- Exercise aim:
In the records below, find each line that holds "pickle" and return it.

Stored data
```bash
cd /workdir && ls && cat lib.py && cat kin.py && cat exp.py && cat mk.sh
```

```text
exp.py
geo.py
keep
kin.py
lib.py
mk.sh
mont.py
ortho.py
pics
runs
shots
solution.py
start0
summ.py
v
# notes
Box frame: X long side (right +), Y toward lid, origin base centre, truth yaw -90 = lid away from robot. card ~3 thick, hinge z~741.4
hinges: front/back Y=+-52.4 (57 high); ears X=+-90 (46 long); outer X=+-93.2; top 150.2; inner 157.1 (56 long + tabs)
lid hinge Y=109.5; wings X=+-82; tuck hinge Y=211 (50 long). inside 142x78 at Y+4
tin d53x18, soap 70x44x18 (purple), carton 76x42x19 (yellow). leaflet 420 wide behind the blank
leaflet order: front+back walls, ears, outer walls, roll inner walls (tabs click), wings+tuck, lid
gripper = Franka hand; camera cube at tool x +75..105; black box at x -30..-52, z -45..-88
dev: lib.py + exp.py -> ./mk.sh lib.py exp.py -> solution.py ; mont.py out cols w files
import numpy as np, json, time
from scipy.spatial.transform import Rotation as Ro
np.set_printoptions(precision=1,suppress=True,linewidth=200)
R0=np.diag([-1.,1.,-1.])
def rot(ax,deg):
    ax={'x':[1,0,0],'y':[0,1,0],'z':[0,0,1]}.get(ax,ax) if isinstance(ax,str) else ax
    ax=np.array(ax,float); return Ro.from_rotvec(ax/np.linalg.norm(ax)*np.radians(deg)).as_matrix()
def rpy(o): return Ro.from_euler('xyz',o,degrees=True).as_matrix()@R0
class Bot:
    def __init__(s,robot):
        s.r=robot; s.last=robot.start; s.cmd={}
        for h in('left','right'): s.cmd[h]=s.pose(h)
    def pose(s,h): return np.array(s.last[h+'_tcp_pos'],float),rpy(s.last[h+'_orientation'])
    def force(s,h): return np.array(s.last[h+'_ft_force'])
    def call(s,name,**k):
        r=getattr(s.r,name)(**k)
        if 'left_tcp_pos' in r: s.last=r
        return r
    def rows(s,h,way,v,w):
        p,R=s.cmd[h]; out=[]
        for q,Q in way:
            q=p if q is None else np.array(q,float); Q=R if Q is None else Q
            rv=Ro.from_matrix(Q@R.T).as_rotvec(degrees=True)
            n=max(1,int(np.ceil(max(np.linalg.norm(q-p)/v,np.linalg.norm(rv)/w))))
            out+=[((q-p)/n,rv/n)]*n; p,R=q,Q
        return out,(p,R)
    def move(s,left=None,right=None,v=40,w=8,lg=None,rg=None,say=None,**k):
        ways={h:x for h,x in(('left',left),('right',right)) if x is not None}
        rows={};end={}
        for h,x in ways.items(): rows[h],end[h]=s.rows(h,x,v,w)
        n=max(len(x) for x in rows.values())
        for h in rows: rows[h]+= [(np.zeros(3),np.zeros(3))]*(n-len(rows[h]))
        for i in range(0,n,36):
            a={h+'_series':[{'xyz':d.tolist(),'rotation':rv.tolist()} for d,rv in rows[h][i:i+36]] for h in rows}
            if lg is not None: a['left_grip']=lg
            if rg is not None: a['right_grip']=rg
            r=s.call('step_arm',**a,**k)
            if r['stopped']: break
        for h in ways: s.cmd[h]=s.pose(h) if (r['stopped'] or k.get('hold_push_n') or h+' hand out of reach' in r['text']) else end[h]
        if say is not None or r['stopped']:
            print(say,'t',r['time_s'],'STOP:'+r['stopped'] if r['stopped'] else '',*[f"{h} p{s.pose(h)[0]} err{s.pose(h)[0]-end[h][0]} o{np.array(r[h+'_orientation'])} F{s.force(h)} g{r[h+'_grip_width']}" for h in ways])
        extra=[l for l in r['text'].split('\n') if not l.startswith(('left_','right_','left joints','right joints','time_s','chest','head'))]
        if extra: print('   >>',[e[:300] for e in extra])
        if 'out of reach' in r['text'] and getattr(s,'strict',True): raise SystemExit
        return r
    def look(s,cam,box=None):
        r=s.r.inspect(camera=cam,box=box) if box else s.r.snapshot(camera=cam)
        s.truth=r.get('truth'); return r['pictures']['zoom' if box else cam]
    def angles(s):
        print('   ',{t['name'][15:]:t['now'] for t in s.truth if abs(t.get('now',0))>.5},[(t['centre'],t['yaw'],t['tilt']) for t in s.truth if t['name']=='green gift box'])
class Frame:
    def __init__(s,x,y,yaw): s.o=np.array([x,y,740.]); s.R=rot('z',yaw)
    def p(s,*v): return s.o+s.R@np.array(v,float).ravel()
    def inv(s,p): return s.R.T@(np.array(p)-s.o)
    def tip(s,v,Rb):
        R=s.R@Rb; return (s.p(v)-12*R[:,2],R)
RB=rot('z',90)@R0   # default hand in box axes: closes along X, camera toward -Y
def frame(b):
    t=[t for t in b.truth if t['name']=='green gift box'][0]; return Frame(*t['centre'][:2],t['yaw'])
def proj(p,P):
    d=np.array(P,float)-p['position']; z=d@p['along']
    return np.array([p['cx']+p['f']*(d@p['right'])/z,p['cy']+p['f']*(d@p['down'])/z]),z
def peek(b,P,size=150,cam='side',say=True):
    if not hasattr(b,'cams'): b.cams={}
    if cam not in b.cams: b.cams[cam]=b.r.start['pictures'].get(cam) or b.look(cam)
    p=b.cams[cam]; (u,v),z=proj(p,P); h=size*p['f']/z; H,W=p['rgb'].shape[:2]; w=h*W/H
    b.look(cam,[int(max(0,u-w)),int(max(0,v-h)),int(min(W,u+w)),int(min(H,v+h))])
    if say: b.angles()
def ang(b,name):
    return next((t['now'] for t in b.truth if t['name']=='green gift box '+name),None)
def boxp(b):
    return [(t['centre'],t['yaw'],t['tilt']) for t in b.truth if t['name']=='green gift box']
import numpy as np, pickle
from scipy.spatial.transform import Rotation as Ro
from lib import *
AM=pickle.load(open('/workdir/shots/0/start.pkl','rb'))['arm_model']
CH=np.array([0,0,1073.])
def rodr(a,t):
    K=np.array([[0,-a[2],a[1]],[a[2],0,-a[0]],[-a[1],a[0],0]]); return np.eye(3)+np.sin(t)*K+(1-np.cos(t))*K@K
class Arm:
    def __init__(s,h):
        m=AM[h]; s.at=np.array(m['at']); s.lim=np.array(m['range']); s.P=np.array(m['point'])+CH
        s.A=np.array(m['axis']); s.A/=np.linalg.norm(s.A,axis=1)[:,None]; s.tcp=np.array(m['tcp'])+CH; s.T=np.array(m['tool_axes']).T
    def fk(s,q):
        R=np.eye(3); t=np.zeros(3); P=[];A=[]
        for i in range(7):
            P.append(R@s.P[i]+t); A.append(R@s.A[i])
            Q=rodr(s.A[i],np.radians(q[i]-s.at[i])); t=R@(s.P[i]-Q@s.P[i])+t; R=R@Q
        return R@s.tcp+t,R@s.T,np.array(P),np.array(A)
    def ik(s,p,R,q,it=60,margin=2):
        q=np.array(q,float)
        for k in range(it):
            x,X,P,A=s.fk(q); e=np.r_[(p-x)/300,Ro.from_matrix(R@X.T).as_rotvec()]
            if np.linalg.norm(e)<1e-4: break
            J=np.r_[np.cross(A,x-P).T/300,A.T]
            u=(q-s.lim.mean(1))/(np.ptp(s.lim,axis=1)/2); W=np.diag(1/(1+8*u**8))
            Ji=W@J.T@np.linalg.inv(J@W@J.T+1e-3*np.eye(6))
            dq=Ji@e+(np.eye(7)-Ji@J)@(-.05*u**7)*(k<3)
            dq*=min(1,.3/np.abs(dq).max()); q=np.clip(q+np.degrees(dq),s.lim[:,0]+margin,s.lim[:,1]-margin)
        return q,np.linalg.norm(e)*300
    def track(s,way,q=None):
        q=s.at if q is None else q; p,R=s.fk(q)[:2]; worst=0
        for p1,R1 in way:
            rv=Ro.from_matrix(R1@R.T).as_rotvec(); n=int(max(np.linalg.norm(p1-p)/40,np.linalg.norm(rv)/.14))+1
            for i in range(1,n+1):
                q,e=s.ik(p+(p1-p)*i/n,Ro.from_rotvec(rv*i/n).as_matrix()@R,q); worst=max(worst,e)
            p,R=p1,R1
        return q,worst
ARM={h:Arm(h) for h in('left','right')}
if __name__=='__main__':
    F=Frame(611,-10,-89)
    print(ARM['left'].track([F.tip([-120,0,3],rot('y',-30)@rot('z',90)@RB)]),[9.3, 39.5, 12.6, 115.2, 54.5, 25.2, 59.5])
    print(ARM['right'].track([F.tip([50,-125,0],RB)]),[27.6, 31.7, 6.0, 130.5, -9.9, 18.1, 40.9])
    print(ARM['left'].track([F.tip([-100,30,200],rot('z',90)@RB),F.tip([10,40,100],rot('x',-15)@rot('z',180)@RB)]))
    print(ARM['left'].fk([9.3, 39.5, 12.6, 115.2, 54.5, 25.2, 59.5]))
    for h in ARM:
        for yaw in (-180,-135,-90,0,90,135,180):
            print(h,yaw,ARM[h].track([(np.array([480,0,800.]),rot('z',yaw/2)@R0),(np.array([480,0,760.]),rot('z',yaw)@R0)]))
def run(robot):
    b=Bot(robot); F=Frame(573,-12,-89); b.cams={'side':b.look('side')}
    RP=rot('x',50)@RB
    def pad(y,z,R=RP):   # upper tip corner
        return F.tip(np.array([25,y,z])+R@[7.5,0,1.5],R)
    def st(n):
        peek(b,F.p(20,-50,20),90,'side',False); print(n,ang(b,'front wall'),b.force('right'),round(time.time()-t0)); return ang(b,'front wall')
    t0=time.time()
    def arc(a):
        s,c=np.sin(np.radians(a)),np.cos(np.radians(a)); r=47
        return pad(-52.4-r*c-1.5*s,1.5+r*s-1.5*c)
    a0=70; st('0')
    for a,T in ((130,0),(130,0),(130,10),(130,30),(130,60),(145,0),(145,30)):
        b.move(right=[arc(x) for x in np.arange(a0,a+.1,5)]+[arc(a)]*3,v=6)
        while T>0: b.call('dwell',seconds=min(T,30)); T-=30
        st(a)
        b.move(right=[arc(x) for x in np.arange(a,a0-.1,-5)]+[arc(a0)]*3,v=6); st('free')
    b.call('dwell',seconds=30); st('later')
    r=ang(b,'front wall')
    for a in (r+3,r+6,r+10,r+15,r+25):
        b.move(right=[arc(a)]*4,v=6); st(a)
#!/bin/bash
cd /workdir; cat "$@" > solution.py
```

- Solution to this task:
import numpy as np, pickle
AM=pickle.load(open('/workdir/shots/0/start.pkl','rb'))['arm_model']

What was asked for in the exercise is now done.